I founded Redd two years ago because Google News wouldn’t add and surface the blogs I cared about while ordinary RSS readers required me to go through every title to feel caught up on news. Now we have over 500,000 active users and are still growing over 10% MoM. The new product offering we are launching is aimed to help busy professionals who have to be informed for their work.

Please let me know if you’d like to set up a call, or if I can answer any questions. I look forward to hearing from you!

Best, Yury

Prepare some images to go along with the announcement: your product’s screenshots and a photo of your team – also have you personal headshot ready just in case. Recall how almost every news piece has one or several images and simplify the work for the reporter that is willing to write about you.

If the reporter writes back and says he or she accepts the embargo, send back a short email with the details you haven’t shared before and maybe add a press release at the bottom. Mention the embargo date and time right in the press release again so it’d be easy for them to avoid any mistakes. Embargoes are often broken due to human error and not malice. But never send the materials if the journalist hasn’t accepted it – then they are in their right to write about it.

You will likely need to follow-up with the most if not all of your contacts. It’s a sensitive topic – journalists get dozens of pitches a day and might get annoyed. But sometimes they truly miss your email. My first TechCrunch publication happened very quickly after the third follow-up I sent. But you probably shouldn’t follow-up more than three times. And wait a few days between these reminders. If you haven’t used all your opportunities to follow-up fill free to send all the materials even to the reporters who haven’t replied at the moment of the embargo. Somebody may get interested in the last minute.

Sometimes you’d get “Passed” emails. Since reporters are very busy, most might not even reply to you, so it’s hard to understand if they passed or just missed it.

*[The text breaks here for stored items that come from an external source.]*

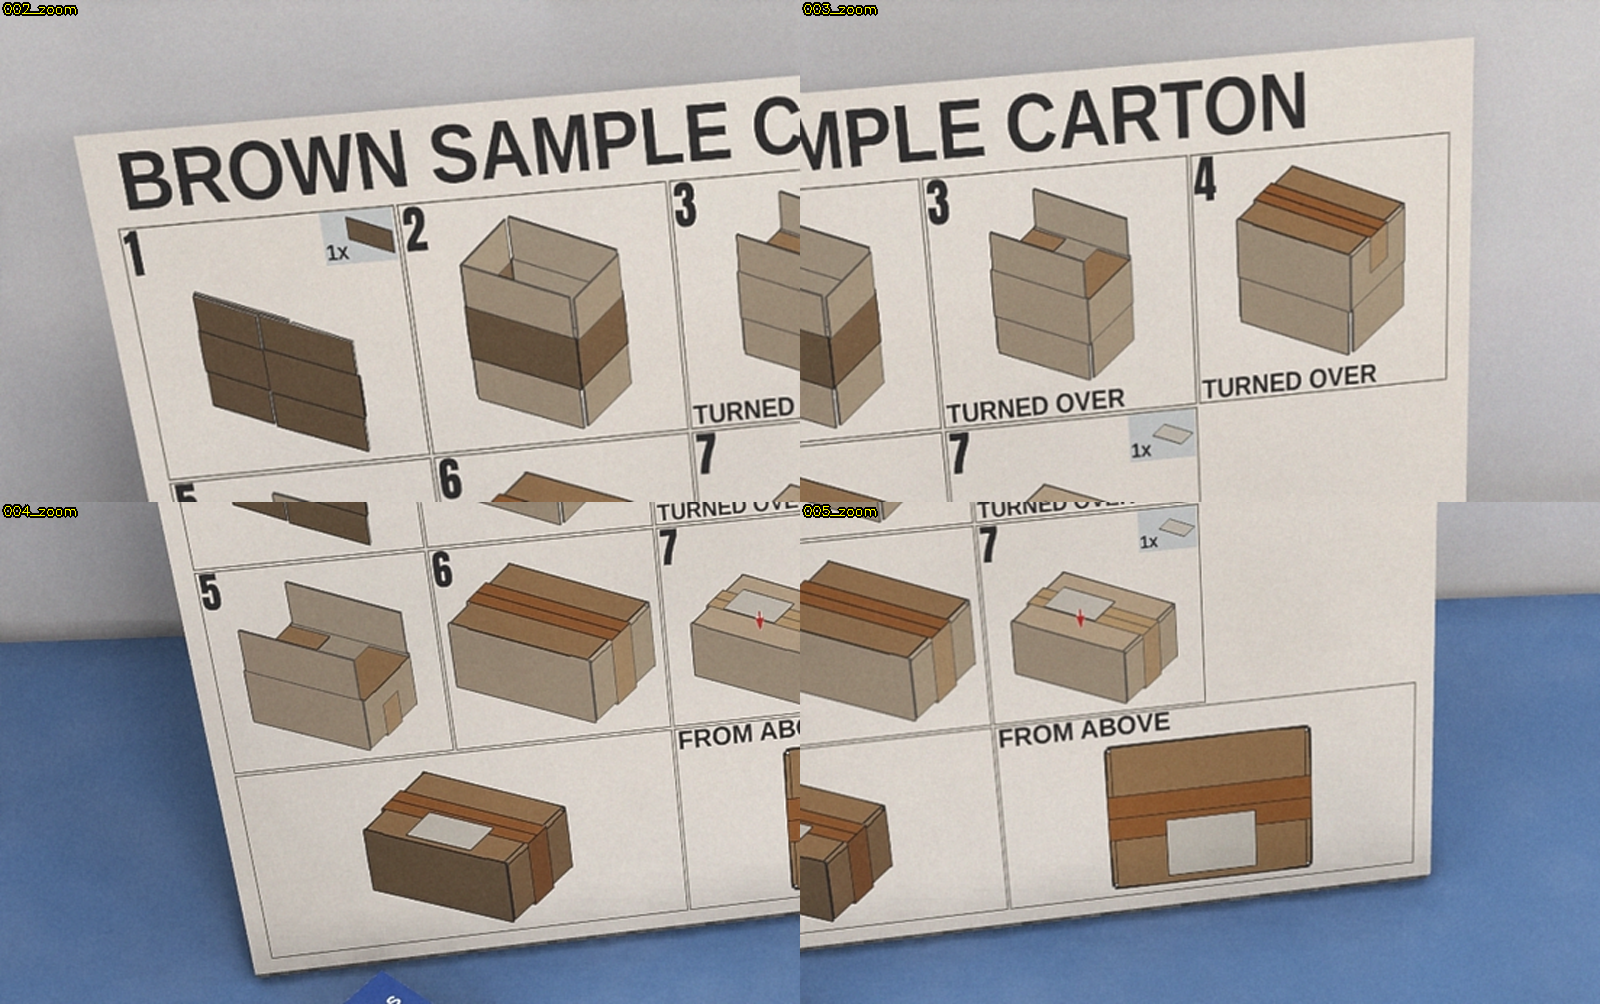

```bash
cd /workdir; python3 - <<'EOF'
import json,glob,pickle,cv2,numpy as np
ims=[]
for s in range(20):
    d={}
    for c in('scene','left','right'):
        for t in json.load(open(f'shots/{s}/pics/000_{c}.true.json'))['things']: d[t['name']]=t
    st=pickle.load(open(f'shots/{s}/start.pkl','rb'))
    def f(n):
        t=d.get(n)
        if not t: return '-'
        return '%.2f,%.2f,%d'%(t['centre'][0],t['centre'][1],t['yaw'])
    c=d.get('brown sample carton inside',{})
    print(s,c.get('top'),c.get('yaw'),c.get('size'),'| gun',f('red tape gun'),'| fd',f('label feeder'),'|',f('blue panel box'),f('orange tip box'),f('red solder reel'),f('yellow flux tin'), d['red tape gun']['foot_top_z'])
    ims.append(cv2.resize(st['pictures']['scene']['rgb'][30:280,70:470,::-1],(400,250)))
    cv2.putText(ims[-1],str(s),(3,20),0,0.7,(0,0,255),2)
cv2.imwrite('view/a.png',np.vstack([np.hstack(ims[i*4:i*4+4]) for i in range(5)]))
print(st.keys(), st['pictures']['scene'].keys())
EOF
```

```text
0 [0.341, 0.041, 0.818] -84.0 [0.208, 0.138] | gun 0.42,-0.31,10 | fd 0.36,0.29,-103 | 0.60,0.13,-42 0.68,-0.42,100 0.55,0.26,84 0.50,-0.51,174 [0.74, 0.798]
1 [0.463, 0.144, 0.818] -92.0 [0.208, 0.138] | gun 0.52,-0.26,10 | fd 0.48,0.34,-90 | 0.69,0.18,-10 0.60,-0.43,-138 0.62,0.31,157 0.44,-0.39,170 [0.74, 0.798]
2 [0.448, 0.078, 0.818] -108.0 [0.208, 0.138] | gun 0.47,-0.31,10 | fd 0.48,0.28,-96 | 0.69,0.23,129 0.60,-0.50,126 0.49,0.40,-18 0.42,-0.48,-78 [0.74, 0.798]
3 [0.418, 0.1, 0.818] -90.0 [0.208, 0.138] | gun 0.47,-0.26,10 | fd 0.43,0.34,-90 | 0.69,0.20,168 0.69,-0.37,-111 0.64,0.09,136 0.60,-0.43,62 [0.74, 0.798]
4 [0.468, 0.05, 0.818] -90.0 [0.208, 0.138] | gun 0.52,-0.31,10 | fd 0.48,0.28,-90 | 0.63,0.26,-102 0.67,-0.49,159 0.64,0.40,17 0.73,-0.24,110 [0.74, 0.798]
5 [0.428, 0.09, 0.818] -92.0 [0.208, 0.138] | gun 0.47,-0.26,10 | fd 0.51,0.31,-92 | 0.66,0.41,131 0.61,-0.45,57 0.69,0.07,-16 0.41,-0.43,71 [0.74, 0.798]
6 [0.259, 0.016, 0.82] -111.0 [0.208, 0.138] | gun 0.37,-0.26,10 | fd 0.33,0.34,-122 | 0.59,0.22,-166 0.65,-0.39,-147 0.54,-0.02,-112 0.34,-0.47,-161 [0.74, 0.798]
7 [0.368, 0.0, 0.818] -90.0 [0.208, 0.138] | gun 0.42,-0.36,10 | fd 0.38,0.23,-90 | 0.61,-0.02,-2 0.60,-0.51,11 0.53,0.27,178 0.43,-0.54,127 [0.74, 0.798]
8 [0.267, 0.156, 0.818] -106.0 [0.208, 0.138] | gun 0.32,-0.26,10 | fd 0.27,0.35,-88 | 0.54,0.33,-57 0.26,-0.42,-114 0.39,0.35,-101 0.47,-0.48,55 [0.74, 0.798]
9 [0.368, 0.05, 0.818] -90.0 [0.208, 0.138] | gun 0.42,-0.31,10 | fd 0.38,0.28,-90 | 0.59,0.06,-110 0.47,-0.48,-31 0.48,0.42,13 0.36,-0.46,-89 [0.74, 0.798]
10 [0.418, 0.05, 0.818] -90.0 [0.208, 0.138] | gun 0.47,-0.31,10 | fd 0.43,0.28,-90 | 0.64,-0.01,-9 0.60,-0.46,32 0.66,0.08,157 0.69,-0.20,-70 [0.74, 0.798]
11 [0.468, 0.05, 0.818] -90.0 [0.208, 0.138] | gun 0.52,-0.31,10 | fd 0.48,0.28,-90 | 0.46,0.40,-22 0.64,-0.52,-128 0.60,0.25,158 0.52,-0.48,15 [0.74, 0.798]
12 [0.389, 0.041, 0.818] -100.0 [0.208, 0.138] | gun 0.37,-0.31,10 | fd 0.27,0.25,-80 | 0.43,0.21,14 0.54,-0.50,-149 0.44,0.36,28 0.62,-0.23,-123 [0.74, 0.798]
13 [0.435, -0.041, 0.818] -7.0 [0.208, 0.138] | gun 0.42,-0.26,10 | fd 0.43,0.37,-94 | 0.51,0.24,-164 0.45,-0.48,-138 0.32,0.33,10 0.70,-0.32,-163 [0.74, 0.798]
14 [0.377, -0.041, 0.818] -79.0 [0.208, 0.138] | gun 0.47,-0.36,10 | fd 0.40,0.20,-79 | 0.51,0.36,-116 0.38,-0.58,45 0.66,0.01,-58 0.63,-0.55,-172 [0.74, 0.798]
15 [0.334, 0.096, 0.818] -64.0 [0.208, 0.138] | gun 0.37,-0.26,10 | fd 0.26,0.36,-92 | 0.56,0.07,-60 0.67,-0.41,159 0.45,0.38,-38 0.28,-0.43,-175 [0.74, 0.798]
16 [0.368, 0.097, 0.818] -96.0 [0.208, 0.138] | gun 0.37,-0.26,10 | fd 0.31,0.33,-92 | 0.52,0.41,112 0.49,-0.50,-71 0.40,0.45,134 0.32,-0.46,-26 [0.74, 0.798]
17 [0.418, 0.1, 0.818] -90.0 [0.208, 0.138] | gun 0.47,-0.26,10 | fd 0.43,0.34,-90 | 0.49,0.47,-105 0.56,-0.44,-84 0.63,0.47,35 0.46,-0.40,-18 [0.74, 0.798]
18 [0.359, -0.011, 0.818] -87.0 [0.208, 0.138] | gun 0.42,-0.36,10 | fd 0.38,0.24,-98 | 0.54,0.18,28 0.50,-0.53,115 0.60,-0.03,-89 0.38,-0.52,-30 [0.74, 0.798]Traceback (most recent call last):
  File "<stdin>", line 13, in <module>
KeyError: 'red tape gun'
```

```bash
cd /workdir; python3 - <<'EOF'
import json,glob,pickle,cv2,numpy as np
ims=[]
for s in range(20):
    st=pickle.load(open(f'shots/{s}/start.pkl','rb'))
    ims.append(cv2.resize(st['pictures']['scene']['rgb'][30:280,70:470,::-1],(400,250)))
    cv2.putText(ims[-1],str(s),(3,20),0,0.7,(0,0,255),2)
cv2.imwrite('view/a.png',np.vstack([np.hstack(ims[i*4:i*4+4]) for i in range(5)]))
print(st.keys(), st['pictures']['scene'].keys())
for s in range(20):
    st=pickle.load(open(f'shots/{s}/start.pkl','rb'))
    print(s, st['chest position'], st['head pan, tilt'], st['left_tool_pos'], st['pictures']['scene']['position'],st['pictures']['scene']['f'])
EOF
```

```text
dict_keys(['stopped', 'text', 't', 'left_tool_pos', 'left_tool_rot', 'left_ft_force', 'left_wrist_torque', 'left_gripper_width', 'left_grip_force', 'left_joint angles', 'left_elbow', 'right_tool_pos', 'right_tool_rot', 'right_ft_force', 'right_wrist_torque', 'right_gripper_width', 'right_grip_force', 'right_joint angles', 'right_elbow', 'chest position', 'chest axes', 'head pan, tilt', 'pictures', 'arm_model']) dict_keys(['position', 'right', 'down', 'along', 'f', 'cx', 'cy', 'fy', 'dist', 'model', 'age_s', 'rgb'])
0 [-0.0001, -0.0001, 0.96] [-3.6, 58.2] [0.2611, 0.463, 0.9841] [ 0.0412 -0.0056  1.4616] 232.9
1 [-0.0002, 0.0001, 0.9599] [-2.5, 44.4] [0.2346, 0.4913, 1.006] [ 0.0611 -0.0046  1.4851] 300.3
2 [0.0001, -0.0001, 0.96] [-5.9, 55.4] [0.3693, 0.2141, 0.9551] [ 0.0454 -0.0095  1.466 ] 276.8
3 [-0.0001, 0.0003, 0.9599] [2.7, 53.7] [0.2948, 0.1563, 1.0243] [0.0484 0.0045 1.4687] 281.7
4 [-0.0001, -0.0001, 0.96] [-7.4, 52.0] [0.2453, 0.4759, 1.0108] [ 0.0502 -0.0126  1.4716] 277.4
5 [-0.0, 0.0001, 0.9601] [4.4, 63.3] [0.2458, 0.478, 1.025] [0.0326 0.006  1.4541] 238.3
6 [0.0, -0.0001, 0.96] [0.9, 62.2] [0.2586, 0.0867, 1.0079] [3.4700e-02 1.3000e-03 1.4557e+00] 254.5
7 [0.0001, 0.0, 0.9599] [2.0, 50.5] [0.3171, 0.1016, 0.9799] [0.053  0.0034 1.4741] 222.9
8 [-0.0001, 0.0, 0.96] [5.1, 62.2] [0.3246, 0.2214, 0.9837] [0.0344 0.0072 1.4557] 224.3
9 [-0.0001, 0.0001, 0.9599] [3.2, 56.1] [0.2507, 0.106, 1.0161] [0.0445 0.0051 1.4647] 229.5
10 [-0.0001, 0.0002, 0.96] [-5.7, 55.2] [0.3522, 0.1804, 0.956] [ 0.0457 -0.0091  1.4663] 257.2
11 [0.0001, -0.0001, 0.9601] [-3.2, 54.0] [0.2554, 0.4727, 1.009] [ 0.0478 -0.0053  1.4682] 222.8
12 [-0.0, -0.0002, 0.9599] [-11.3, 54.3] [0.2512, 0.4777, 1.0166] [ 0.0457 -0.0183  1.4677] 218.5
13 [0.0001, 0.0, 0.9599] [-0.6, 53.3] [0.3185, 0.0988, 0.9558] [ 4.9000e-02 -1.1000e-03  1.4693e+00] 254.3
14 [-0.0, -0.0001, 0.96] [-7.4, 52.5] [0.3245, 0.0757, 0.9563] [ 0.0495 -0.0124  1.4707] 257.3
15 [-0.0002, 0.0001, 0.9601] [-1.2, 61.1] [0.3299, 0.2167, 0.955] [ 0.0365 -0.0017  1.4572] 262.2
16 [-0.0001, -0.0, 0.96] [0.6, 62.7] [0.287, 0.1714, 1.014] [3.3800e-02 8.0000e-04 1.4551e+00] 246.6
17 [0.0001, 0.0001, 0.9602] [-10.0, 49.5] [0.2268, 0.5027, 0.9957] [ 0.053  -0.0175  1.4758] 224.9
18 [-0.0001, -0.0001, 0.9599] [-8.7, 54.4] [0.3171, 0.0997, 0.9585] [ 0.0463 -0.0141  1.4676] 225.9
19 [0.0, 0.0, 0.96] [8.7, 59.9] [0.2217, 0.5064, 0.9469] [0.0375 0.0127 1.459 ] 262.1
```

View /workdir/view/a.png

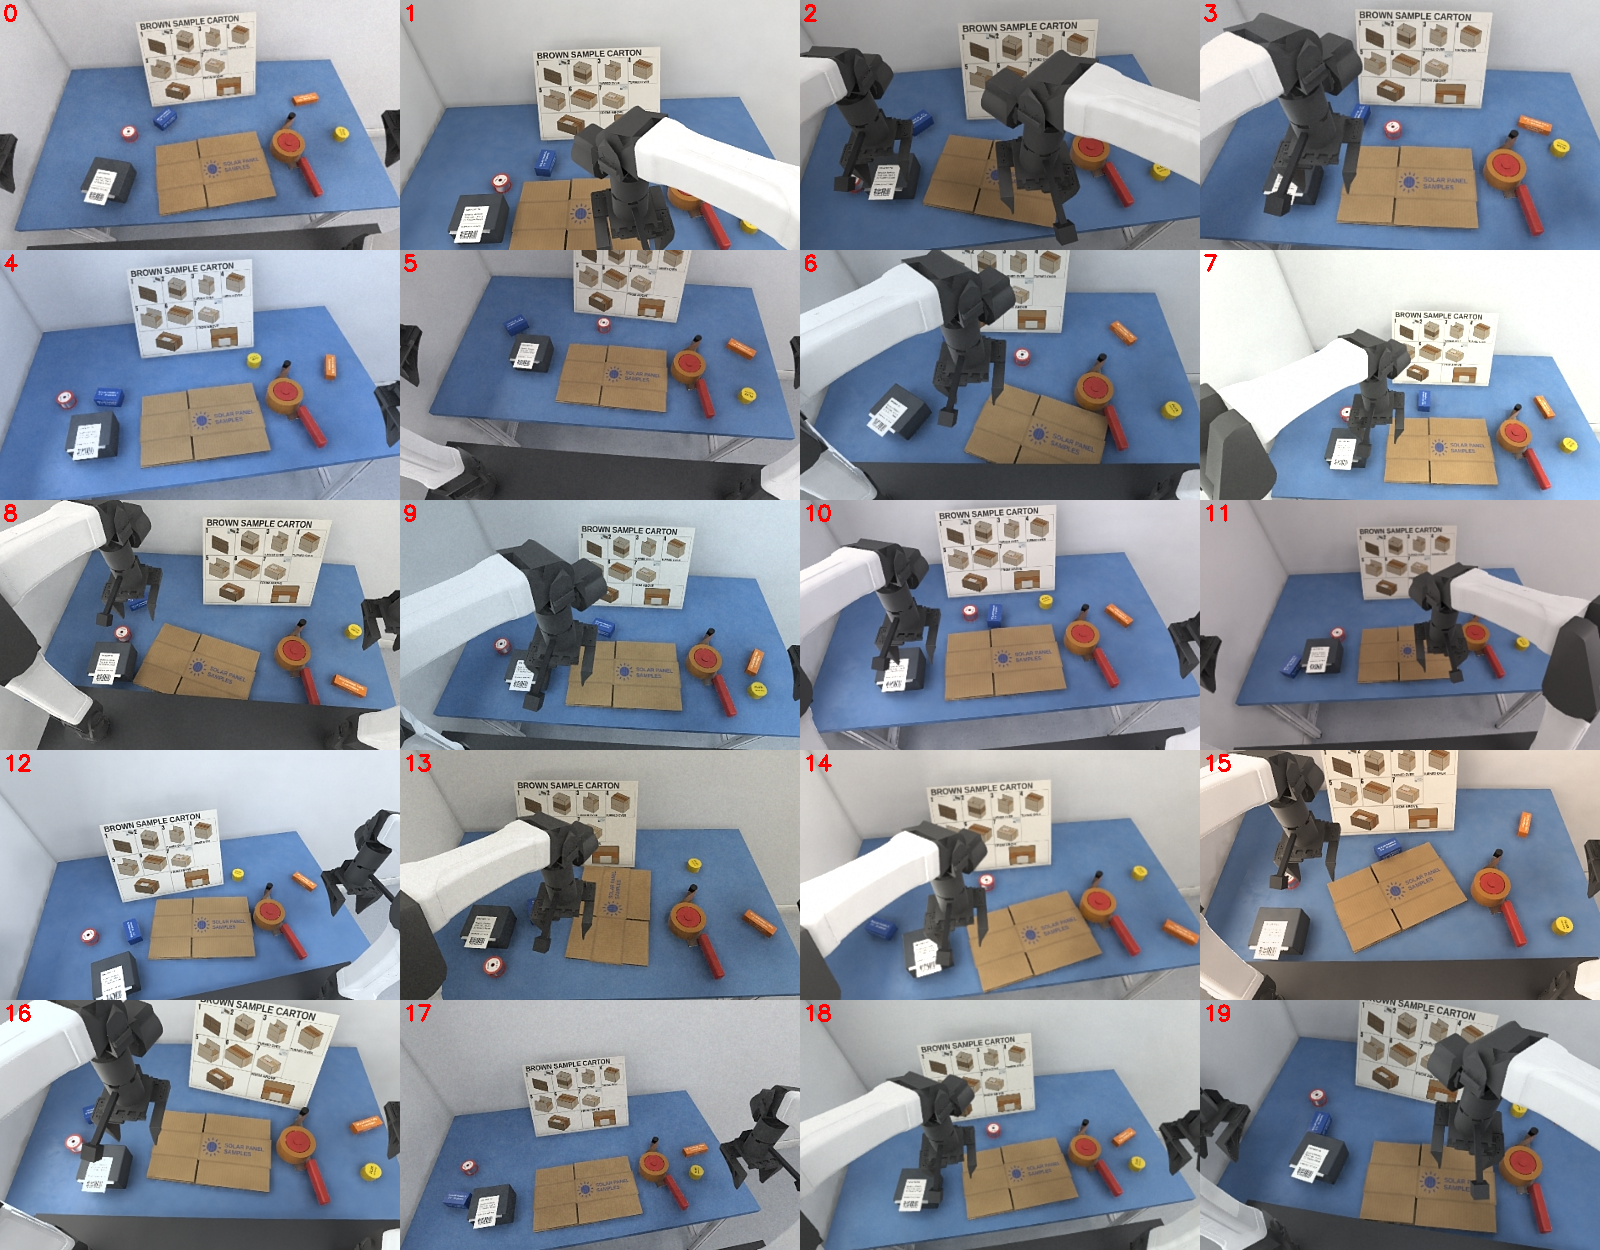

I presume you’d be using mail tracking (won’t dive into that) so if you see they saw the message – stop bugging them.

A few items that should be obvious but sometimes aren’t:

  • If you’re pitching the launch of a brand new product ensure that it’s not out there in the wild along with the post in your company’s blog. The same goes for practically any other announcement.
  • Check that all the links are good and your website won’t be down during the pitching. If people can’t check it out right away it’s very easy for them to move on.

Hopefully, you’ll get some interested journalists. They might reach out to ask additional questions, request a unique quote or even set up a 30-60 minutes call to talk to you directly. Respond as soon as you can. If they come through a personal interview the chances they’ll write are usually quite high unless they got noticeably uninspired during your call. In some cases, they’d need to pitch the story to their editor who might be the one to pass on it as well.

Set up a Google News alert and hope for the best. Again, there are specialized tools that could catch more mentions if you end up having a big announcement but Google will have the core ones you need to care about.